No Exit Read online




  Dedication

  For Riley

  Contents

  Cover

  Title Page

  Dedication

  Dusk 5:19 P.M.

  6:21 P.M.

  Night 8:14 P.M.

  8:39 P.M.

  10:18 P.M.

  11:07 P.M.

  11:55 P.M.

  Midnight 12:01 A.M.

  12:04 A.M.

  12:09 A.M.

  1:02 A.M.

  1:09 A.M.

  1:23 A.M.

  2:16 A.M.

  2:56 A.M.

  Witching Hours 3:33 A.M.

  3:45 A.M.

  4:05 A.M.

  4:26 A.M.

  4:55 A.M.

  5:44 A.M.

  6:01 A.M.

  Dawn 6:15 A.M.

  6:22 A.M.

  Epilogue

  Acknowledgments

  About the Author

  Also by Taylor Adams

  Copyright

  About the Publisher

  Dusk

  5:19 P.M.

  December 23

  “Screw you, Bing Crosby.”

  Darby Thorne was six miles up Backbone Pass when her windshield wiper broke, and that bass-baritone voice was just kicking into the second chorus. It was official: he’d be getting his white Christmas. He could shut up about it now.

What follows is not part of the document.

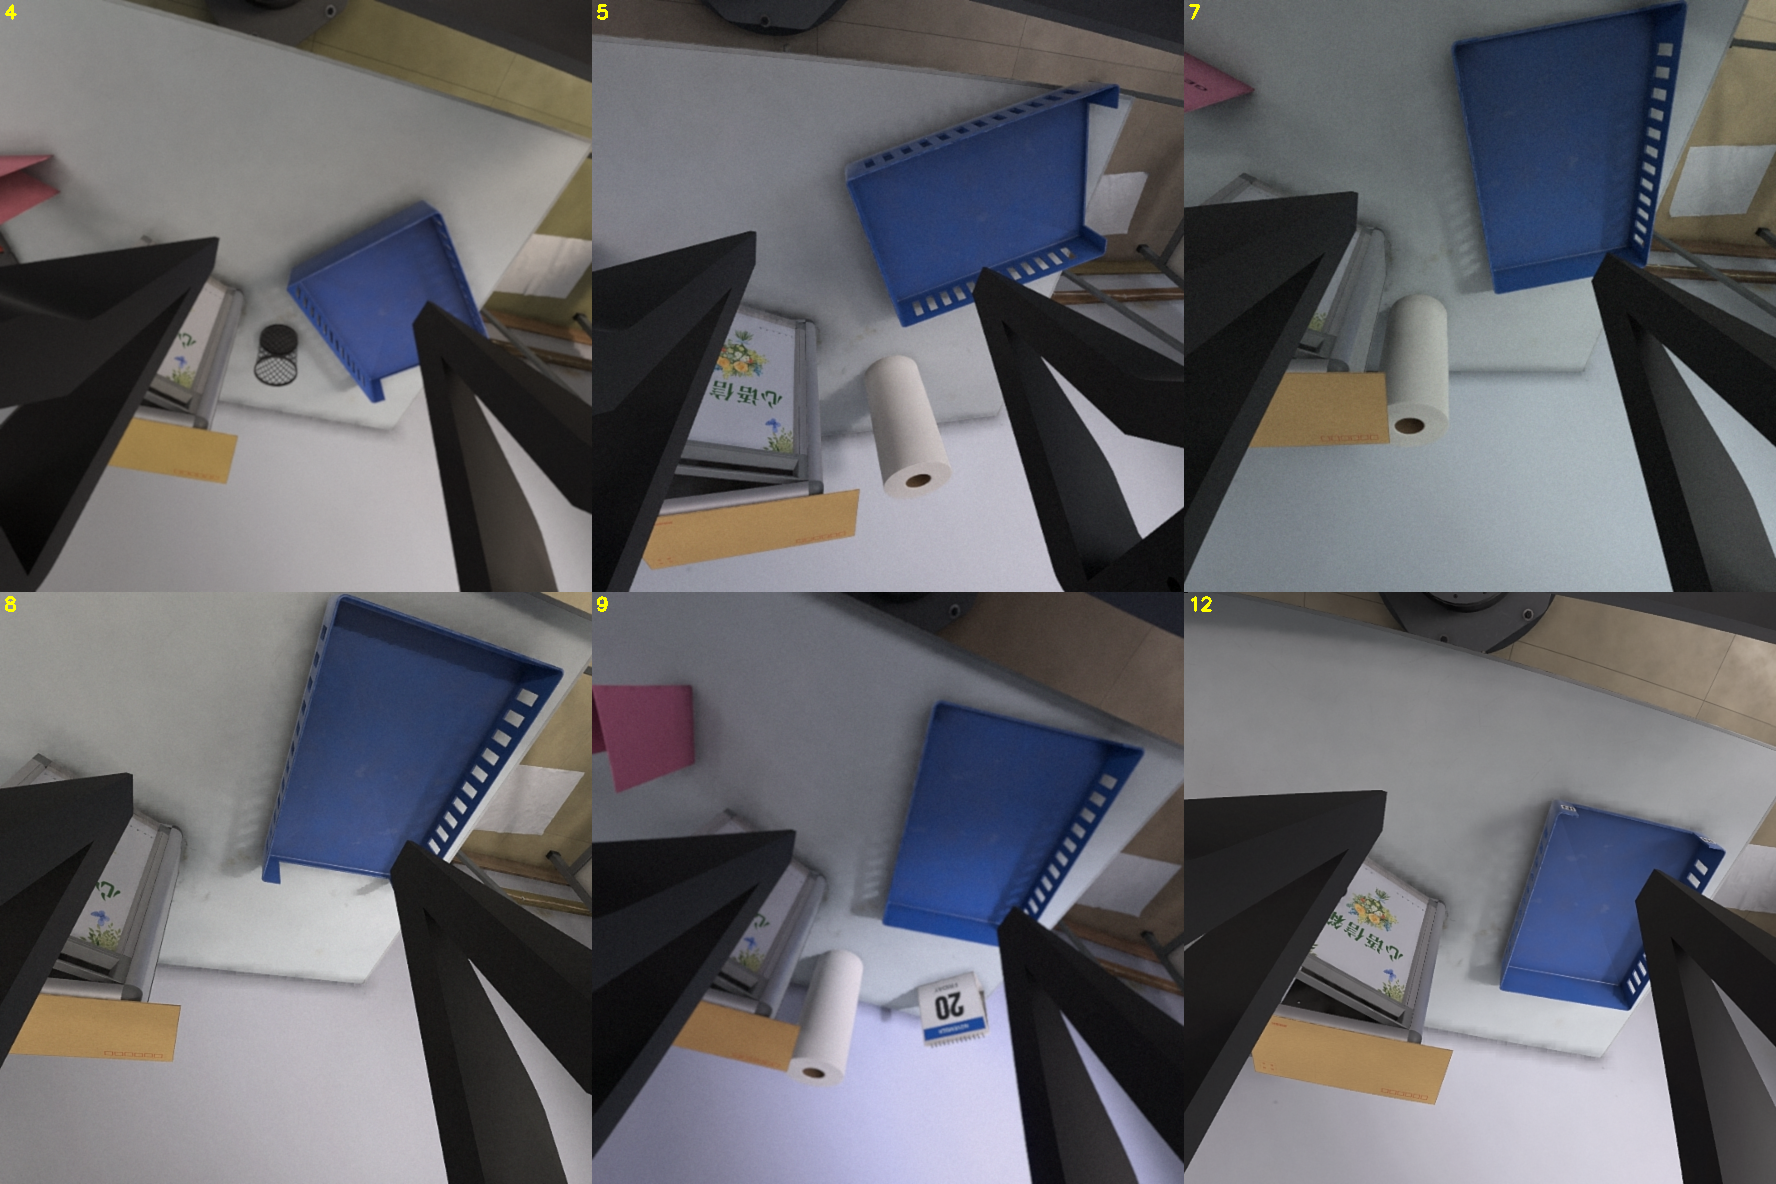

  She thumbed the radio dial (nothing else but static) and watched her left wiper blade flap like a fractured wrist. She considered pulling over to duct-tape it, but there was no highway shoulder—just walled embankments of dirty ice crowding her right and left. She was afraid to stop anyway. The snowflakes had been big and soppy when she’d blown through Gold Bar forty minutes ago, but they’d grown smaller and grittier as her altitude climbed. They were hypnotic now in her racing headlights, a windshield of stars smearing into light speed.

  chains mandatory, the last sign she’d seen had warned.

  Darby didn’t own snow chains. Not yet, at least. This was her sophomore year at CU-Boulder and she’d never planned on venturing any farther off campus than Ralphie’s Thriftway. She remembered walking back from there last month, half-drunk with a gaggle of half friends from her dorm, and when one of them asked her (only half giving a shit) where she planned to go for Christmas break, Darby had answered bluntly that it would require an act of God himself to make her come back home to Utah.

  And apparently he’d been listening, because he’d blessed Darby’s mother with late-stage pancreatic cancer.

  She’d learned this yesterday.

  Via text message.

  Scrape-scrape. The bent wiper blade slapped the glass again, but the snowflakes were dry enough, and the car’s speed fast enough, that the windshield stayed clear. The real problem was the accumulating snow on the road. The yellow lane markers were already hidden by several inches of fresh white, and periodically Darby felt her Honda Civic’s chassis rake the surface. The sound returned like a wet cough, a little worse every time. On the last one, she’d felt the steering wheel vibrate between her knuckled fingers. Another inch of powder and she’d be stranded up here, nine thousand feet above sea level with a quarter tank of gas, no cell coverage, and only her troubled thoughts for company.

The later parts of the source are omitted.